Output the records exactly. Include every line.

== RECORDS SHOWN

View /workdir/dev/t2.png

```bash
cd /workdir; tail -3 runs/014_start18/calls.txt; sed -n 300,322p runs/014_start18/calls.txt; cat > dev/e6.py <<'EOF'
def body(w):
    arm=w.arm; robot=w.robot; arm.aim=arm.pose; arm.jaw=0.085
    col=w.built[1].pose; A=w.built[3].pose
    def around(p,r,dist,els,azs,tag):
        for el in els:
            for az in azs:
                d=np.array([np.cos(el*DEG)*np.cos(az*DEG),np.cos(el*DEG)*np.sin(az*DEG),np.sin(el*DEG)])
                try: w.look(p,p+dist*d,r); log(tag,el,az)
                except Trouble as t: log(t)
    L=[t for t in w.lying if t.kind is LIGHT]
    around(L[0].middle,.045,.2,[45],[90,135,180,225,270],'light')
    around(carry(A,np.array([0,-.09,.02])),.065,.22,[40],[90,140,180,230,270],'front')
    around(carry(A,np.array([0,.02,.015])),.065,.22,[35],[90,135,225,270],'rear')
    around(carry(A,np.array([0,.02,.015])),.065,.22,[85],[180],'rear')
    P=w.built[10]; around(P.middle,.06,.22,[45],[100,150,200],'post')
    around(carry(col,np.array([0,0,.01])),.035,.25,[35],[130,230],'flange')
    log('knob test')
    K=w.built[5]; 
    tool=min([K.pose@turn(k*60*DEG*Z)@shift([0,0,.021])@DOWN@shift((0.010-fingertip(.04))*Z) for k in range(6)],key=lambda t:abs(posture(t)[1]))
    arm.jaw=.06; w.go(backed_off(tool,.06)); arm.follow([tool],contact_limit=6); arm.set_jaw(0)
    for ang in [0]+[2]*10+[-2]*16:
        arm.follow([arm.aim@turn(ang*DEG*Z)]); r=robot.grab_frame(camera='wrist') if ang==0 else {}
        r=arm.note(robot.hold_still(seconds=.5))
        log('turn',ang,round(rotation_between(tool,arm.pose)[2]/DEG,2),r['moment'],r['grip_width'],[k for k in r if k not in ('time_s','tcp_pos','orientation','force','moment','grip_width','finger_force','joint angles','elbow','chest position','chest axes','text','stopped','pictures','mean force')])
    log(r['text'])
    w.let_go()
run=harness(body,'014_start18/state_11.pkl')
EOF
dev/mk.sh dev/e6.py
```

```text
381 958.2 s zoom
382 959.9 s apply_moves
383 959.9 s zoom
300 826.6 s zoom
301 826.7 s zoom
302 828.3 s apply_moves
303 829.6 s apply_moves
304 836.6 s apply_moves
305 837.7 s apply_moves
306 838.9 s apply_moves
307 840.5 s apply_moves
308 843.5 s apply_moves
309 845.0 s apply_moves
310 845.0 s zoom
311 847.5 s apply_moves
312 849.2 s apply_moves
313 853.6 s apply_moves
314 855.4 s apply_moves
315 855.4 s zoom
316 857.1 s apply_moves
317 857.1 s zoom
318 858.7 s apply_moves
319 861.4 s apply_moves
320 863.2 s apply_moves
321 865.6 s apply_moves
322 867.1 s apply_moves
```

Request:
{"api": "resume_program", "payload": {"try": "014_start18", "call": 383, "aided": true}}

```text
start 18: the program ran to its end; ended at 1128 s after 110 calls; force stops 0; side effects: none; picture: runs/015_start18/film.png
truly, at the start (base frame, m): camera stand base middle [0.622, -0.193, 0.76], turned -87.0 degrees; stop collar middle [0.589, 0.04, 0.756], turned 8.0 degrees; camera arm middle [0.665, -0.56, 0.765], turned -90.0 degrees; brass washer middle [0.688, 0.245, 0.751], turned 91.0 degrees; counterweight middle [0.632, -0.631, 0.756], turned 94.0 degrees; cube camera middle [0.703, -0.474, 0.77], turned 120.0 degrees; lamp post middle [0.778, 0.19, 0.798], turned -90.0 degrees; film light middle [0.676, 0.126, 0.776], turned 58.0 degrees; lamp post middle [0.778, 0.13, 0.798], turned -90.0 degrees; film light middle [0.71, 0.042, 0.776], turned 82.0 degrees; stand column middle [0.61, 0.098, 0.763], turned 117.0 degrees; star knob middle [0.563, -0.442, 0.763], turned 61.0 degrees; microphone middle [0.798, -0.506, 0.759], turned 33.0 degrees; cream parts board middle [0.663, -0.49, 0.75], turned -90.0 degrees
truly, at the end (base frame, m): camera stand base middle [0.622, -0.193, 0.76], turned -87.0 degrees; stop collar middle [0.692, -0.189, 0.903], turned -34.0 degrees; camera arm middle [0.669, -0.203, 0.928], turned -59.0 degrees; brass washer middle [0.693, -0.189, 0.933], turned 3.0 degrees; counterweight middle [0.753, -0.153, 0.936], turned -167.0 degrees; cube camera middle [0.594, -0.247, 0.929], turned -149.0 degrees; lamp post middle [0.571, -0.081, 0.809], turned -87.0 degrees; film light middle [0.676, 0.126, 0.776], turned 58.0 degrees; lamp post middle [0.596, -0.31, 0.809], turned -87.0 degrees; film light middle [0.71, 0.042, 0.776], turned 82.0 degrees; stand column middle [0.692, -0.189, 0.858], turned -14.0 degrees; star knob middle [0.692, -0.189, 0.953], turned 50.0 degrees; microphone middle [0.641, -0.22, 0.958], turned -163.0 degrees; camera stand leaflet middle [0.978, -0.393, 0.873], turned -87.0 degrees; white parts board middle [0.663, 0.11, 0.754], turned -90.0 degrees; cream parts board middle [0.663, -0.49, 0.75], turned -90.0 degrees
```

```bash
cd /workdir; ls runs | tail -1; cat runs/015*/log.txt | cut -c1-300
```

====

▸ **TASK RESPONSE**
View /workdir/dev/t2.png

```bash
cd /workdir; tail -3 runs/014_start18/calls.txt; sed -n 300,322p runs/014_start18/calls.txt; cat > dev/e6.py <<'EOF'
def body(w):
    arm=w.arm; robot=w.robot; arm.aim=arm.pose; arm.jaw=0.085
    col=w.built[1].pose; A=w.built[3].pose
    def around(p,r,dist,els,azs,tag):
        for el in els:
            for az in azs:
                d=np.array([np.cos(el*DEG)*np.cos(az*DEG),np.cos(el*DEG)*np.sin(az*DEG),np.sin(el*DEG)])
                try: w.look(p,p+dist*d,r); log(tag,el,az)
                except Trouble as t: log(t)
    L=[t for t in w.lying if t.kind is LIGHT]
    around(L[0].middle,.045,.2,[45],[90,135,180,225,270],'light')
    around(carry(A,np.array([0,-.09,.02])),.065,.22,[40],[90,140,180,230,270],'front')
    around(carry(A,np.array([0,.02,.015])),.065,.22,[35],[90,135,225,270],'rear')
    around(carry(A,np.array([0,.02,.015])),.065,.22,[85],[180],'rear')
    P=w.built[10]; around(P.middle,.06,.22,[45],[100,150,200],'post')
    around(carry(col,np.array([0,0,.01])),.035,.25,[35],[130,230],'flange')
    log('knob test')
    K=w.built[5]; 
    tool=min([K.pose@turn(k*60*DEG*Z)@shift([0,0,.021])@DOWN@shift((0.010-fingertip(.04))*Z) for k in range(6)],key=lambda t:abs(posture(t)[1]))
    arm.jaw=.06; w.go(backed_off(tool,.06)); arm.follow([tool],contact_limit=6); arm.set_jaw(0)
    for ang in [0]+[2]*10+[-2]*16:
        arm.follow([arm.aim@turn(ang*DEG*Z)]); r=robot.grab_frame(camera='wrist') if ang==0 else {}
        r=arm.note(robot.hold_still(seconds=.5))
        log('turn',ang,round(rotation_between(tool,arm.pose)[2]/DEG,2),r['moment'],r['grip_width'],[k for k in r if k not in ('time_s','tcp_pos','orientation','force','moment','grip_width','finger_force','joint angles','elbow','chest position','chest axes','text','stopped','pictures','mean force')])
    log(r['text'])
    w.let_go()
run=harness(body,'014_start18/state_11.pkl')
EOF
dev/mk.sh dev/e6.py
```

```text
381 958.2 s zoom
382 959.9 s apply_moves
383 959.9 s zoom
300 826.6 s zoom
301 826.7 s zoom
302 828.3 s apply_moves
303 829.6 s apply_moves
304 836.6 s apply_moves
305 837.7 s apply_moves
306 838.9 s apply_moves
307 840.5 s apply_moves
308 843.5 s apply_moves
309 845.0 s apply_moves
310 845.0 s zoom
311 847.5 s apply_moves
312 849.2 s apply_moves
313 853.6 s apply_moves
314 855.4 s apply_moves
315 855.4 s zoom
316 857.1 s apply_moves
317 857.1 s zoom
318 858.7 s apply_moves
319 861.4 s apply_moves
320 863.2 s apply_moves
321 865.6 s apply_moves
322 867.1 s apply_moves
```

Request:
{"api": "resume_program", "payload": {"try": "014_start18", "call": 383, "aided": true}}

```text
start 18: the program ran to its end; ended at 1128 s after 110 calls; force stops 0; side effects: none; picture: runs/015_start18/film.png
truly, at the start (base frame, m): camera stand base middle [0.622, -0.193, 0.76], turned -87.0 degrees; stop collar middle [0.589, 0.04, 0.756], turned 8.0 degrees; camera arm middle [0.665, -0.56, 0.765], turned -90.0 degrees; brass washer middle [0.688, 0.245, 0.751], turned 91.0 degrees; counterweight middle [0.632, -0.631, 0.756], turned 94.0 degrees; cube camera middle [0.703, -0.474, 0.77], turned 120.0 degrees; lamp post middle [0.778, 0.19, 0.798], turned -90.0 degrees; film light middle [0.676, 0.126, 0.776], turned 58.0 degrees; lamp post middle [0.778, 0.13, 0.798], turned -90.0 degrees; film light middle [0.71, 0.042, 0.776], turned 82.0 degrees; stand column middle [0.61, 0.098, 0.763], turned 117.0 degrees; star knob middle [0.563, -0.442, 0.763], turned 61.0 degrees; microphone middle [0.798, -0.506, 0.759], turned 33.0 degrees; cream parts board middle [0.663, -0.49, 0.75], turned -90.0 degrees
truly, at the end (base frame, m): camera stand base middle [0.622, -0.193, 0.76], turned -87.0 degrees; stop collar middle [0.692, -0.189, 0.903], turned -34.0 degrees; camera arm middle [0.669, -0.203, 0.928], turned -59.0 degrees; brass washer middle [0.693, -0.189, 0.933], turned 3.0 degrees; counterweight middle [0.753, -0.153, 0.936], turned -167.0 degrees; cube camera middle [0.594, -0.247, 0.929], turned -149.0 degrees; lamp post middle [0.571, -0.081, 0.809], turned -87.0 degrees; film light middle [0.676, 0.126, 0.776], turned 58.0 degrees; lamp post middle [0.596, -0.31, 0.809], turned -87.0 degrees; film light middle [0.71, 0.042, 0.776], turned 82.0 degrees; stand column middle [0.692, -0.189, 0.858], turned -14.0 degrees; star knob middle [0.692, -0.189, 0.953], turned 50.0 degrees; microphone middle [0.641, -0.22, 0.958], turned -163.0 degrees; camera stand leaflet middle [0.978, -0.393, 0.873], turned -87.0 degrees; white parts board middle [0.663, 0.11, 0.754], turned -90.0 degrees; cream parts board middle [0.663, -0.49, 0.75], turned -90.0 degrees
```

```bash
cd /workdir; ls runs | tail -1; cat runs/015*/log.txt | cut -c1-300
```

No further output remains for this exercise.